Elf is an 1888 Lawley-built (Boston) 30-footer class cutter and has been a continuous part of American maritime culture for more than a century. She was built by George Lawley & Sons for a Mr. William H. Wilkinson in 1888 as a state-of-the-art racing yacht. Elf was built at a cost of $3,500 to be a fast racing yacht, with a unique and impressive sailing rig that long ago vanished from the horizons of North American waters. She was launched in the spring of 1888, the same year that saw the founding of the National Geographic Society and other notable cultural events, such as the abolition of slavery in Brazil and the Convention of Constantinople, which sealed Britain's role as the protector of the neutral Suez Canal (completed in 1869).
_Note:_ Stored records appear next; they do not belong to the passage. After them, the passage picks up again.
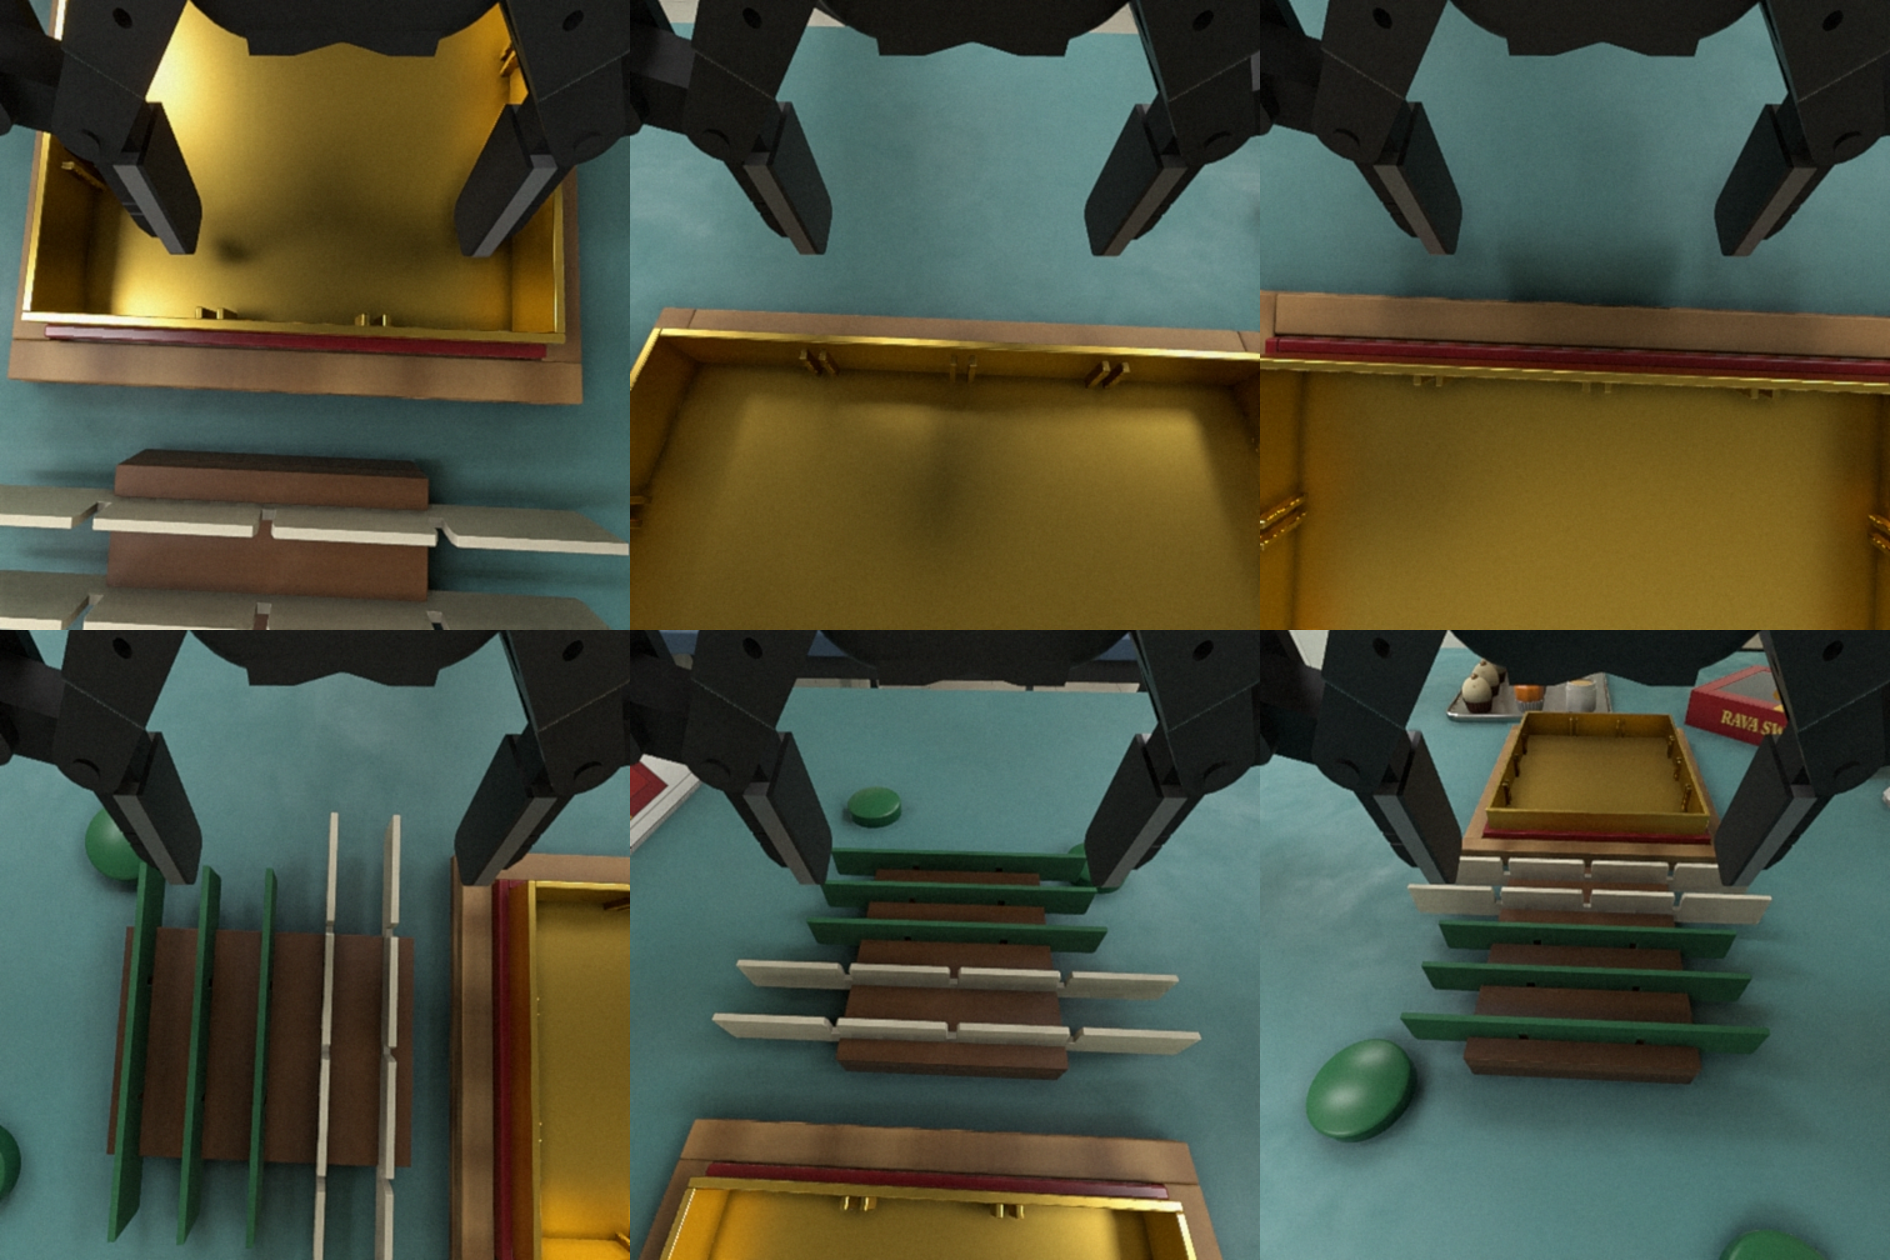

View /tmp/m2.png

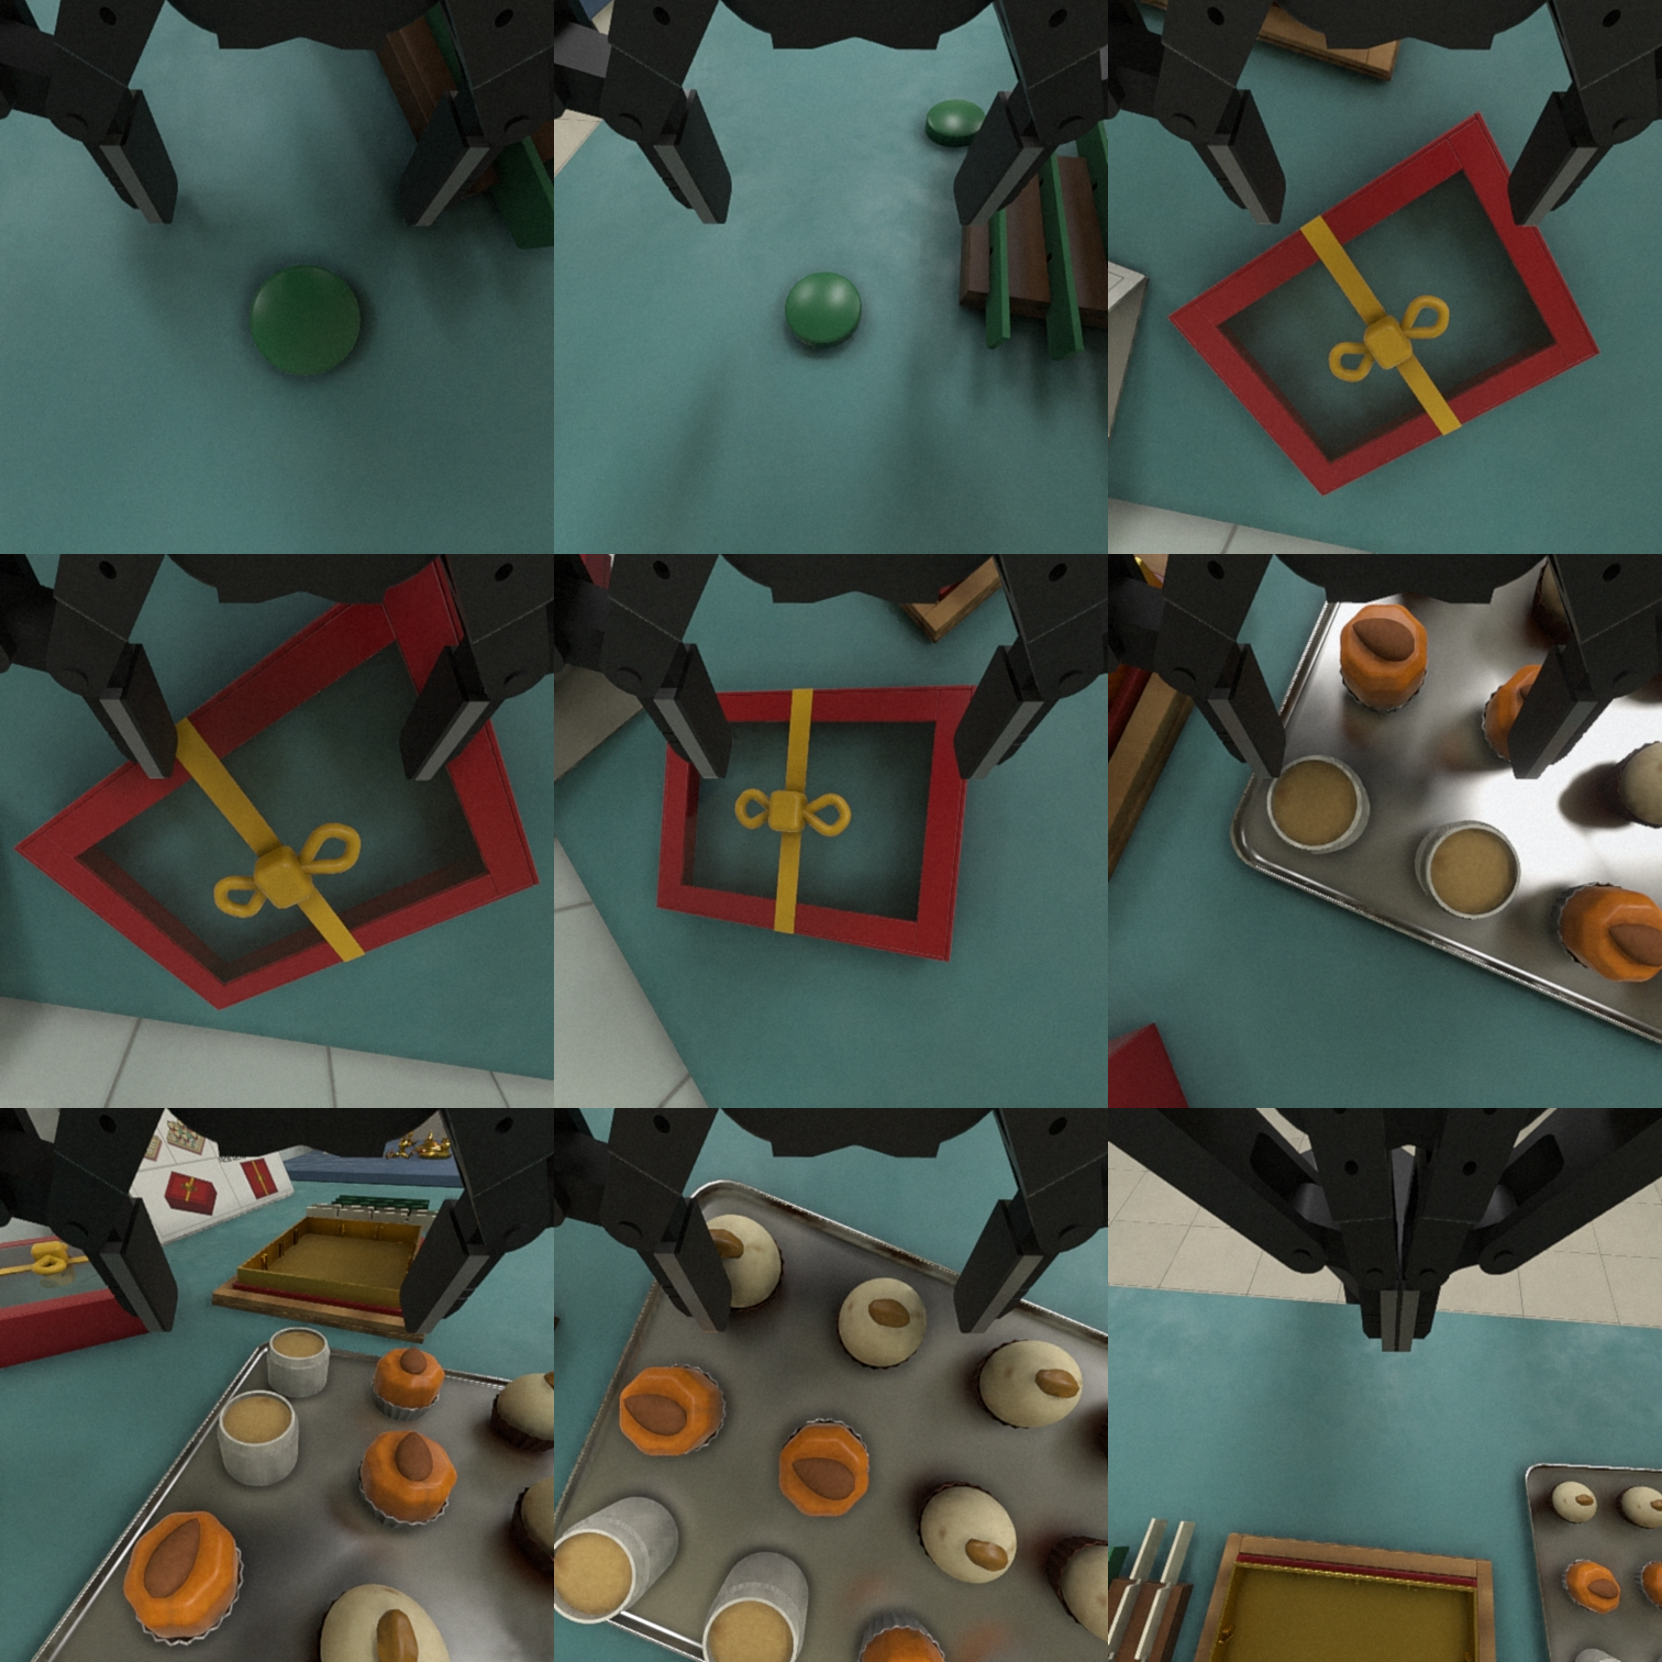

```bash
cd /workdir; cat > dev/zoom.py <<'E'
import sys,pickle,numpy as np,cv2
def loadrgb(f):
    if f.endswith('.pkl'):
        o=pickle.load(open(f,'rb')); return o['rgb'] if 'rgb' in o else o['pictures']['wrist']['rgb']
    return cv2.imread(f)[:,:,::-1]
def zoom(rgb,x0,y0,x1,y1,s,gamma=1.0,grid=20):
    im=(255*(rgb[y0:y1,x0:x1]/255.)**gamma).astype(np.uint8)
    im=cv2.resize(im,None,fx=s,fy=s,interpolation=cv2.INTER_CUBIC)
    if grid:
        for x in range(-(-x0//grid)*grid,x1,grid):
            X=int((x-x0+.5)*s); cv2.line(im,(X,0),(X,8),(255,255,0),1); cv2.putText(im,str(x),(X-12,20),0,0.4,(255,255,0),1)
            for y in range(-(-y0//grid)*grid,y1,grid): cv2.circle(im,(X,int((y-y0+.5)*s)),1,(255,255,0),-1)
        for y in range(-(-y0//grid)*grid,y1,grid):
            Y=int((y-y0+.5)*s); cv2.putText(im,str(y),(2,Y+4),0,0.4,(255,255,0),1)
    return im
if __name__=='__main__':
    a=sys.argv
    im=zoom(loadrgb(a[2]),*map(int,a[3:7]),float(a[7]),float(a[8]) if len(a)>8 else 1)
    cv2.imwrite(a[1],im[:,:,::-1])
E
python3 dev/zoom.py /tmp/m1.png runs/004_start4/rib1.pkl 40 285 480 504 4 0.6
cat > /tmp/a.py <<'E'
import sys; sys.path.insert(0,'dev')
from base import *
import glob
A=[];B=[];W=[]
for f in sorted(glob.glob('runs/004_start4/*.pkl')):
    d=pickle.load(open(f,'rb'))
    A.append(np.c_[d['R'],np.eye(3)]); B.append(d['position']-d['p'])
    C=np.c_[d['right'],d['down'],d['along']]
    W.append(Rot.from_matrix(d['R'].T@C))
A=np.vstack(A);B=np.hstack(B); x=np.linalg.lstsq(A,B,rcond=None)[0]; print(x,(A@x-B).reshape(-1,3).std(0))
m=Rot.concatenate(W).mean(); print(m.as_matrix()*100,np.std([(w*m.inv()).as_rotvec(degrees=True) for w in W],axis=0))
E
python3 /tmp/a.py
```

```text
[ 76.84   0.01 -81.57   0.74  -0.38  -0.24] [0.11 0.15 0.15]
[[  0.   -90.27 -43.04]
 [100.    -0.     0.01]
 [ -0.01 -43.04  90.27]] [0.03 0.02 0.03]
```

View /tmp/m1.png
Elf sported a topsail that reached 68' 6" into the air to grab every bit of wind available, and like other racing vessels of her day, her lines and rigging were adapted and innovated from successful merchant ship designs. Following a lively career as a gaff topsail cutter rigged racing yacht, Elf pioneered off-shore yacht cruising in 1893, by being the first small craft to successfully cruise round-trip from Marblehead, Massachusetts to Halifax, Nova Scotia, an achievement documented by Henry Howard in his 1946 autobiography. Some of Elf's rigging specifications are recorded in a notebook from the Lawley Boat Yard in 1888: Page from Lawley Yard dated 1888 - Elf's Stats

Elf's hull specifications are as follows:

LWL 28' 8" feet
LOD 35 feet
LOA 68 feet (estimated with bowsprit and boom in place)
Draft 6' 6" feet
Displacement (steel keel) 6,700 lbs + Hull
Displacement (lead keel) 9,600 lbs + Hull
Rig High gaff topsail cutter
Sail area 1,397 sq ft (1889, mainsail and jibs)
Sail area 1,681 sq ft (1889, mainsail working topsail, spinnaker)

Elf was built at a time when George Lawley and Sons was one of several companies working to fill a fleet of small racing yachts, mostly cutter-rigged, to satisfy a growing demand among sailing-minded industrialists for ever faster boats, having modest hull size and extraordinary rigs. George F. Lawley was known to have been a pupil at the John Hawes Fund School, in South Boston in the 1870's, and studied naval architecture under John L. Frisbee. The Lawley yard built boats to their own designs, as well as to designs by the prominent designer Edward Burgess. Some of Elf's sister yachts, built within a few years, and sailed off Boston, are seen in contemporary photographs, and include the yachts Evelyn, Saladin, Hawk, Carmilla, Mildred, Hilda, Beatrice, Kathleen and Saracen. The first case of extreme over-canvassing is reputedly the yacht Kathleen, a "30-footer" designed by William Gardner and built in 1889. Like Elf, she sported a "clipper stem", which had not been widely used on earlier yachts but soon became the fashion on small yachts.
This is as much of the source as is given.